Michelle turned back to me and said “Are you ready”…. And I was overwhelmed with a tidal wave of emotion that took my breath away. My eyes flooded with tears… the tears I’d heard other people talk about that came at the end of a race, the tears I had thought just 10 minutes prior would not likely be necessary…. Rushed into my eyes and clouded my vision with such ferocity I didn’t know how to stop them.
I hugged Michelle and choked on my emotions that had no words. Still now, I can’t put to words what I was feeling at that moment. Pride, relief, joy, excitement, love, passion, gratitude, and all the pain I’d carried along with me for the past 11 hours… or maybe it was the pain I’d carried with me for the past 41 years.
All of it came to the surface in that moment.
Then, we realized that somehow we had gotten here too early! My husband and other friends/family were not going to arrive for another 30 minutes or so! We couldn’t cross our finish line without them!!
So, we rested. We stopped .3 miles from the end and rested.
Never in a million years would I have pictured my ending to my Finish Line Hike like this! But God is good. And he loves to give good gifts. We stood there in the woods and soaked in His presence while we waited to take those last steps.
Fully washed in His love…. embracing the moment with all of our senses fully aware. We received His song…
“You’re more real than the wind in my lungs
You’re more real than the ground I’m standing on
You’re thoughts define me, you’re inside me
You’re my reality
Abba, I belong to you
You’re closer than the skin on my bones
You’re closer than the song on my tongue”
We knew even then, how purposeful it was that we were being asked to rest right before the crossing of the finish line.
In resting, we are more aware of God’s presence. In resting, we can connect with Him even as we are striving towards a goal. In resting, we are grounded to the reality of who we are in Him.
Resting restored our focus. Resting gave us time to breathe in the moment and prevented us from rushing ahead and missing out on that tender moment in His arms. That tender moment of love between Father and Beloved even before we completed our task meant even more than if He had just offered it at the end. This time of rest didn’t require me to finish… it was a freely given gift.
This time of rest had grace written all over it.

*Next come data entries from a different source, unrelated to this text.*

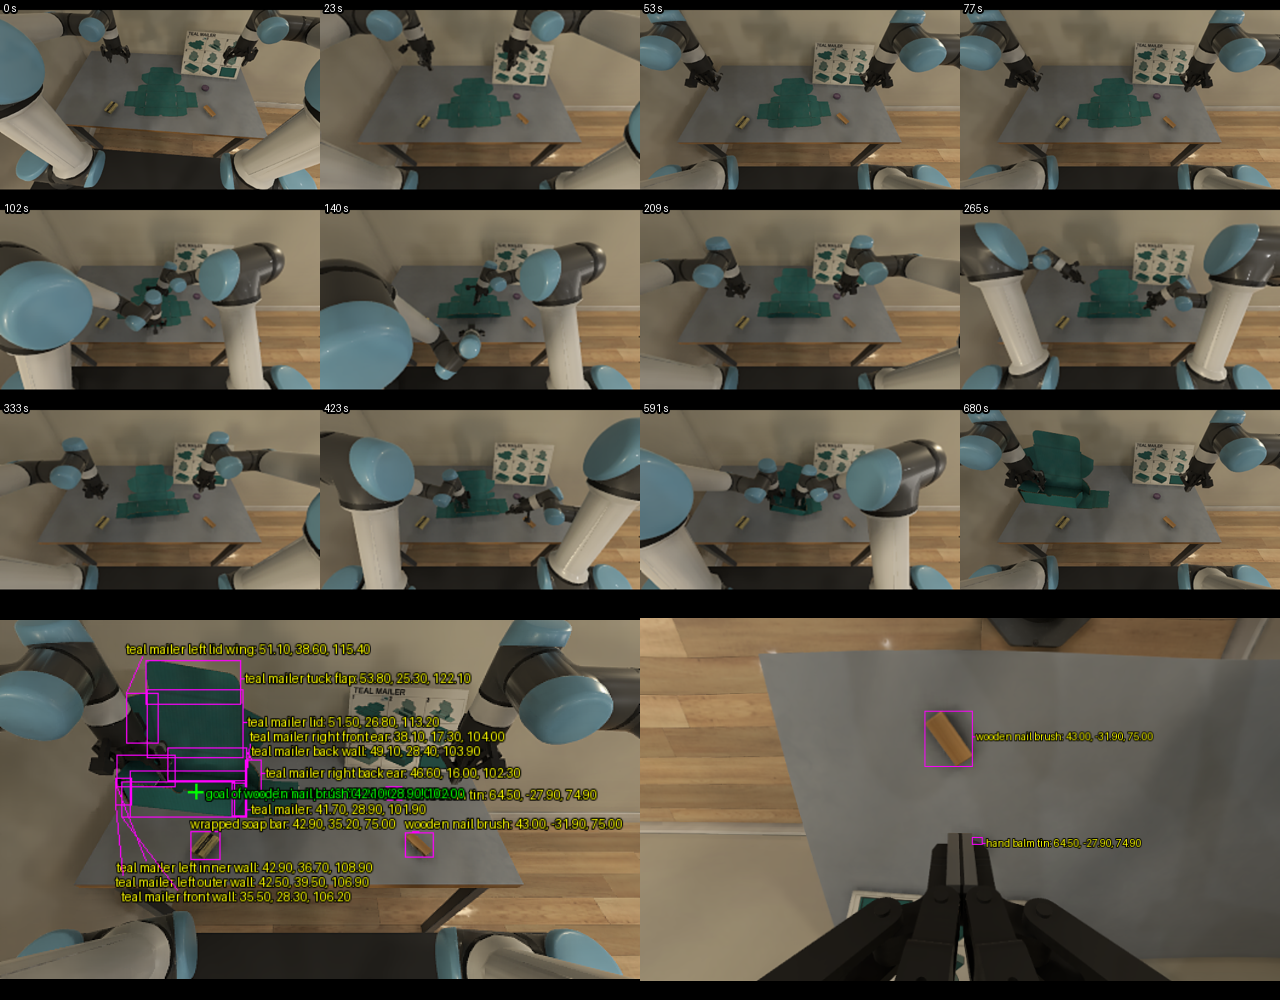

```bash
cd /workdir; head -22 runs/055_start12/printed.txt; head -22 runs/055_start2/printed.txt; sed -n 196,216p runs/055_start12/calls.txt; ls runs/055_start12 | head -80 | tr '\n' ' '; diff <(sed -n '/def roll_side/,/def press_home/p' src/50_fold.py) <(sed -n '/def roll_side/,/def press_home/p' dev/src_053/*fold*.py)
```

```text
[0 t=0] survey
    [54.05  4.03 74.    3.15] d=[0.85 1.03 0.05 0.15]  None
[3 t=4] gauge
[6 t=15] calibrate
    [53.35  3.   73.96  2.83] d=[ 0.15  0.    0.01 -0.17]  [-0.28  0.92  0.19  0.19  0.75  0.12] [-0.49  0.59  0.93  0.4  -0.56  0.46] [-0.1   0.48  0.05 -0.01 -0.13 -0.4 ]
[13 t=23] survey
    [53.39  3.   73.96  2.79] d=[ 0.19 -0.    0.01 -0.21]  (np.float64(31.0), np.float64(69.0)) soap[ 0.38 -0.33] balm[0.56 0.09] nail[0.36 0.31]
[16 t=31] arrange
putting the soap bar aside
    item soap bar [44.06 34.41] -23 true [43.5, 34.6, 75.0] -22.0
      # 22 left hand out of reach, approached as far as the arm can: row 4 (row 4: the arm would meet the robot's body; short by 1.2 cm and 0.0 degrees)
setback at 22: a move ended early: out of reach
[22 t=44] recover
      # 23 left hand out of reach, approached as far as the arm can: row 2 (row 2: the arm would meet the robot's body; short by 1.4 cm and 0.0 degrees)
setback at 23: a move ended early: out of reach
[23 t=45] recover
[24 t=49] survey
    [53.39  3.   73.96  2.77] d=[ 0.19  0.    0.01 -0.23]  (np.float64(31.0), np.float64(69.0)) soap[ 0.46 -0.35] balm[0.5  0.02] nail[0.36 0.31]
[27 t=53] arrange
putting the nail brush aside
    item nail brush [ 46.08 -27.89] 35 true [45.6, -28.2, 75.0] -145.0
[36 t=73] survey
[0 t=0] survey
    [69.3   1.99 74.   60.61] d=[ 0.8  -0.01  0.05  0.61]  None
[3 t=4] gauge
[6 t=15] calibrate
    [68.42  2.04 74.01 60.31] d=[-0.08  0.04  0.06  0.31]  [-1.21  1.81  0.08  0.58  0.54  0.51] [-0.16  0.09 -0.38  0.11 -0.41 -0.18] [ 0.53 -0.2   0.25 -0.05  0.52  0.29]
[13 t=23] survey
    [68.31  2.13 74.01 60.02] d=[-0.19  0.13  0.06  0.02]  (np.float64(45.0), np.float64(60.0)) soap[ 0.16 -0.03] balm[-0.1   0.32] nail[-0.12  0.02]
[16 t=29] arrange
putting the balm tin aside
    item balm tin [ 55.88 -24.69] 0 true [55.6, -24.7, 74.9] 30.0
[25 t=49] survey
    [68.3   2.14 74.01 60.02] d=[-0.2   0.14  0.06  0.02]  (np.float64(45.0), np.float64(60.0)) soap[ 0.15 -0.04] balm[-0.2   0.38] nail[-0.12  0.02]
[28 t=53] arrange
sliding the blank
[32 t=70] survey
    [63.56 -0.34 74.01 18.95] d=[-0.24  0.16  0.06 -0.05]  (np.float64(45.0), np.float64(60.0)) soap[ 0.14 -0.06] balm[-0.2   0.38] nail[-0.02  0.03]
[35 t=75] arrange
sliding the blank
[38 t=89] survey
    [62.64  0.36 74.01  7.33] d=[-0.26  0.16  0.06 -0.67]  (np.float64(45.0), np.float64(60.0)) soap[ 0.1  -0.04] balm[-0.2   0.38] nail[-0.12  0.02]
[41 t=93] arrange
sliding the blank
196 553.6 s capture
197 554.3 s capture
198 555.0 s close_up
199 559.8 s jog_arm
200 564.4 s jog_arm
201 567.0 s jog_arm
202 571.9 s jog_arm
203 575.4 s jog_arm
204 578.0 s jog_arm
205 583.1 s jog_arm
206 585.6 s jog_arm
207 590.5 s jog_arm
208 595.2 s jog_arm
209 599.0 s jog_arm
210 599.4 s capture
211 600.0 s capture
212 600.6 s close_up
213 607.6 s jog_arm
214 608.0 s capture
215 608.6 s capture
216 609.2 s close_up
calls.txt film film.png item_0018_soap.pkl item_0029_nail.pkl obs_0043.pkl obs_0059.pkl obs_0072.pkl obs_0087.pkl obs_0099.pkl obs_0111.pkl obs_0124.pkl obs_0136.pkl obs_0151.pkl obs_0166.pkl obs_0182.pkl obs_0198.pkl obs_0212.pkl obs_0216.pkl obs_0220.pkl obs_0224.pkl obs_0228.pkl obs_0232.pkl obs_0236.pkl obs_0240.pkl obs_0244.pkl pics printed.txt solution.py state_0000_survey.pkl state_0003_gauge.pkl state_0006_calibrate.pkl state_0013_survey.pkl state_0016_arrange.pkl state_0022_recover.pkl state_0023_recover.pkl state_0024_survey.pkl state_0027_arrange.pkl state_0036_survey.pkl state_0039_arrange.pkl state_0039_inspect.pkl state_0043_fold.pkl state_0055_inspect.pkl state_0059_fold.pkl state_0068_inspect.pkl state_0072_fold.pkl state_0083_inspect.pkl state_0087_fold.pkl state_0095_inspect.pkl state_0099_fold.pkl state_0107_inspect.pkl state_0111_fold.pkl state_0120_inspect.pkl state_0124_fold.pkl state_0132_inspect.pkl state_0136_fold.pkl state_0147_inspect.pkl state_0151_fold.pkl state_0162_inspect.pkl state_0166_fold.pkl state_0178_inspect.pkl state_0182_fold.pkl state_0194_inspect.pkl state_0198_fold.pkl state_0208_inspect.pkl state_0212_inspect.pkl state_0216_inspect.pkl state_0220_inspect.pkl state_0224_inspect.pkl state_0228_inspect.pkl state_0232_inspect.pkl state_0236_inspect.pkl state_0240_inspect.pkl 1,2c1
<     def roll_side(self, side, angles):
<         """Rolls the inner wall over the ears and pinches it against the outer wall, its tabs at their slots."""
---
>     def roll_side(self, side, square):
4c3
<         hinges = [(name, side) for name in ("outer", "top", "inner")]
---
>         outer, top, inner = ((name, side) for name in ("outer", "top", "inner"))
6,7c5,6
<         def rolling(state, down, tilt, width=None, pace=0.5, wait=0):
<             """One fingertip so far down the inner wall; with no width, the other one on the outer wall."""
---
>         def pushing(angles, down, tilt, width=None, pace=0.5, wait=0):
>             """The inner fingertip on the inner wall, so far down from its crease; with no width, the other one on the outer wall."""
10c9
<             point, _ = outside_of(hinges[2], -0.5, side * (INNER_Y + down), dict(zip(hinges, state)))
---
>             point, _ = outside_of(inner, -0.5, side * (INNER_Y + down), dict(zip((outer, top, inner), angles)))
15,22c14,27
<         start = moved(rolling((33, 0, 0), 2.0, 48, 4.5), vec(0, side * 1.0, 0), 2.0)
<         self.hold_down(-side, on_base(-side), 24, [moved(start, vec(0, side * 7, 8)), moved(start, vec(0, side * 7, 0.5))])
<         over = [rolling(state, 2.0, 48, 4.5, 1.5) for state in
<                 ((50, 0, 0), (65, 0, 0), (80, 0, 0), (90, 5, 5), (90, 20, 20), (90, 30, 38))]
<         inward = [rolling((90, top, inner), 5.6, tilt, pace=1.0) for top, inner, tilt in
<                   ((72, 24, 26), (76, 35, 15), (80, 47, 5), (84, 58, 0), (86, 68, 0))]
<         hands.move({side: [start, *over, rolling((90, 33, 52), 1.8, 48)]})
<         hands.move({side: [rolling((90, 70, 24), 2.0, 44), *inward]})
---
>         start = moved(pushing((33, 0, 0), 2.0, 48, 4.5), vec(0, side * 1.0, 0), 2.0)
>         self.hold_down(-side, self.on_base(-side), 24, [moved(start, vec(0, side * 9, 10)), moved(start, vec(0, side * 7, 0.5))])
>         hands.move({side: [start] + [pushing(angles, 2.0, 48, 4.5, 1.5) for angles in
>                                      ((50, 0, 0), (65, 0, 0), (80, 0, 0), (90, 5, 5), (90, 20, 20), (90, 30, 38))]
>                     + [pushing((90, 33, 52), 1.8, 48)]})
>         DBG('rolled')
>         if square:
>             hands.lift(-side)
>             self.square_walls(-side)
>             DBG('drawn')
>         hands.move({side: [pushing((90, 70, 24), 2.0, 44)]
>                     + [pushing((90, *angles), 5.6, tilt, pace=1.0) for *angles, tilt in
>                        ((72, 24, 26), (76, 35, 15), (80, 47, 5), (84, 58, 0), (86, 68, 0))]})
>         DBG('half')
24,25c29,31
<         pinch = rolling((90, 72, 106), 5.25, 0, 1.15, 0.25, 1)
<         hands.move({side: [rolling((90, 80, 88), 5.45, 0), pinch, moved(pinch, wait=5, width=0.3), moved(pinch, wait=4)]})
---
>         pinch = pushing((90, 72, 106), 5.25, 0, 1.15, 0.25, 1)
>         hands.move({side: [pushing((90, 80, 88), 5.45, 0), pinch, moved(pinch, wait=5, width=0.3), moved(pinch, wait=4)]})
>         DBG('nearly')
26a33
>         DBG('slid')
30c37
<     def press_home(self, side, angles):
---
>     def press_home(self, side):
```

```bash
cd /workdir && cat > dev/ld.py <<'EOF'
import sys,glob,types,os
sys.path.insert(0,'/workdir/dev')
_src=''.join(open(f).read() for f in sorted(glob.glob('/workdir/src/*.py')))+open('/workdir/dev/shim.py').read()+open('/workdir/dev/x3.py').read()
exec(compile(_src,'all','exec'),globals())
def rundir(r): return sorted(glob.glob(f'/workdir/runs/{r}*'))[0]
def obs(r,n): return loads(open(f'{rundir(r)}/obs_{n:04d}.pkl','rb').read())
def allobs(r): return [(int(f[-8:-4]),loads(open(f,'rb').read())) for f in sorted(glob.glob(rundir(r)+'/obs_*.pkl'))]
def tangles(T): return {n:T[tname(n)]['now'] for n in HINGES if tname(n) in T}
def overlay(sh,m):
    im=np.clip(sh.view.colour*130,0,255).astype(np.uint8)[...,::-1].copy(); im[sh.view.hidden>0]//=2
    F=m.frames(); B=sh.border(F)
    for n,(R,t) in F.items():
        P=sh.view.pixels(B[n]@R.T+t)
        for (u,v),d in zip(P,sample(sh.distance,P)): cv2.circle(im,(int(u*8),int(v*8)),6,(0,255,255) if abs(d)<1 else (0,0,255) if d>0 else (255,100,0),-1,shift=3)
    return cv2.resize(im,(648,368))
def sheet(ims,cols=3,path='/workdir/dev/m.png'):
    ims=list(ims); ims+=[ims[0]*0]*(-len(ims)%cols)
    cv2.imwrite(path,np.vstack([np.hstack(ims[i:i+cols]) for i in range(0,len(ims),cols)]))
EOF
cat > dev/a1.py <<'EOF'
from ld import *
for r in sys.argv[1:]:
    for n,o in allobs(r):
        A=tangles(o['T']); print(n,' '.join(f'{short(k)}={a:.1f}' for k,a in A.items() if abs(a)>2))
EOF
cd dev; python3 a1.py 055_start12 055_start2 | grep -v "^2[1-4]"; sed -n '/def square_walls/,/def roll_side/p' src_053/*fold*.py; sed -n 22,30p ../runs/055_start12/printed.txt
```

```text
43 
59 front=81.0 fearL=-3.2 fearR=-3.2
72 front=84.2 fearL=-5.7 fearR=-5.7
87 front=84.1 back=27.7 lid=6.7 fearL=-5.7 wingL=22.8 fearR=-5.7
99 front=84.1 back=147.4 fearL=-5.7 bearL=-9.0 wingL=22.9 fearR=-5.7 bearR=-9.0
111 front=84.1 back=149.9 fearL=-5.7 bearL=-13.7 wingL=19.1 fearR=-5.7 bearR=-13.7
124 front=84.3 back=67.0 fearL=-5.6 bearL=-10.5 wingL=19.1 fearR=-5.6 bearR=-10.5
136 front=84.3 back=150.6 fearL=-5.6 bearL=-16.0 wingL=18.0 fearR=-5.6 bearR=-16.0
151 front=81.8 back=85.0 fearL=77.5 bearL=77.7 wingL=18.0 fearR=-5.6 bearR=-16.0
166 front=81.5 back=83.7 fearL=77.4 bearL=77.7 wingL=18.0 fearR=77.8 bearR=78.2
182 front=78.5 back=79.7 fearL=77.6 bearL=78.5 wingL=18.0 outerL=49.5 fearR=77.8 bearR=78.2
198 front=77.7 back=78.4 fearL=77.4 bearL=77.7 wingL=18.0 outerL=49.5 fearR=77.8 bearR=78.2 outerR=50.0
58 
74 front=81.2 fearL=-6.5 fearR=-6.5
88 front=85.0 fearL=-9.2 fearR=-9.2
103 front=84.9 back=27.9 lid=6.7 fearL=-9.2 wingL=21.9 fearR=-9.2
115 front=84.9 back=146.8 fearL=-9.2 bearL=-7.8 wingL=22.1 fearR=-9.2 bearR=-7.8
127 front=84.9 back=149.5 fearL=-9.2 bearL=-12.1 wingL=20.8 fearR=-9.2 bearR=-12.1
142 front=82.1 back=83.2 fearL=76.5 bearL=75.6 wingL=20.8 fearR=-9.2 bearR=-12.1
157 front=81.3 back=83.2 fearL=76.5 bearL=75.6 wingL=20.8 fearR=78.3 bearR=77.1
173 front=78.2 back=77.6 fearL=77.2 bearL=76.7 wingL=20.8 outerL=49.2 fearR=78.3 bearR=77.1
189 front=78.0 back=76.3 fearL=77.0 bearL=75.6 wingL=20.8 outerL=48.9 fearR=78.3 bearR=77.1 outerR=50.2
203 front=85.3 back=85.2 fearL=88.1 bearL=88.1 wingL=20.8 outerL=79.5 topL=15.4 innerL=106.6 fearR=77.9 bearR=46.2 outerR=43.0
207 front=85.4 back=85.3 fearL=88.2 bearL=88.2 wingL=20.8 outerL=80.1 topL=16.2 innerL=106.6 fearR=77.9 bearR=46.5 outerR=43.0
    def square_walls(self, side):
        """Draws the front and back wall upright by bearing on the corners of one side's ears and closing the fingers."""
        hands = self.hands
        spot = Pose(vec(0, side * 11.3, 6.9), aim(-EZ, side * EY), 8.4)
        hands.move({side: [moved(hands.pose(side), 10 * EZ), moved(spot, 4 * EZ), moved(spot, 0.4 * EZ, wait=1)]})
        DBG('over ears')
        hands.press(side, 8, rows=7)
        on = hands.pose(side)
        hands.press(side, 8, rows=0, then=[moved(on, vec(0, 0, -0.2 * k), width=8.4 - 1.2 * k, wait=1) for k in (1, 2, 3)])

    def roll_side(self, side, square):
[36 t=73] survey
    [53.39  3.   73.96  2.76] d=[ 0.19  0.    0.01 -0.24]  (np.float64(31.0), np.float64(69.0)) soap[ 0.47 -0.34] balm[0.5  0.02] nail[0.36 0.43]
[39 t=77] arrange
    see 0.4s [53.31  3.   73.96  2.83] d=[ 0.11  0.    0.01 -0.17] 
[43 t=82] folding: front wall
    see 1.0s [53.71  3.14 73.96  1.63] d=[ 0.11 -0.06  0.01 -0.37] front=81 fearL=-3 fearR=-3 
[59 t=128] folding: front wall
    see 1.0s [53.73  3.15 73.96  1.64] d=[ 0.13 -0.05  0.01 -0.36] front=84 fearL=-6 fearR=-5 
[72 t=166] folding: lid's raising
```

“So then, there remains a Sabbath rest for the people of God, for whoever has entered God's rest has also rested from his works as God did from his.” Hebrews 4:9-10
After the time of rest, we walked arm and arm up to the finish line where we could celebrate. We didn’t need to rush forward and collapse in exhaustion because of the sweet rest we had just tasted. With eyes bright and spirits high, we crossed into that finish line together. Valued, Worthy, and full of hope.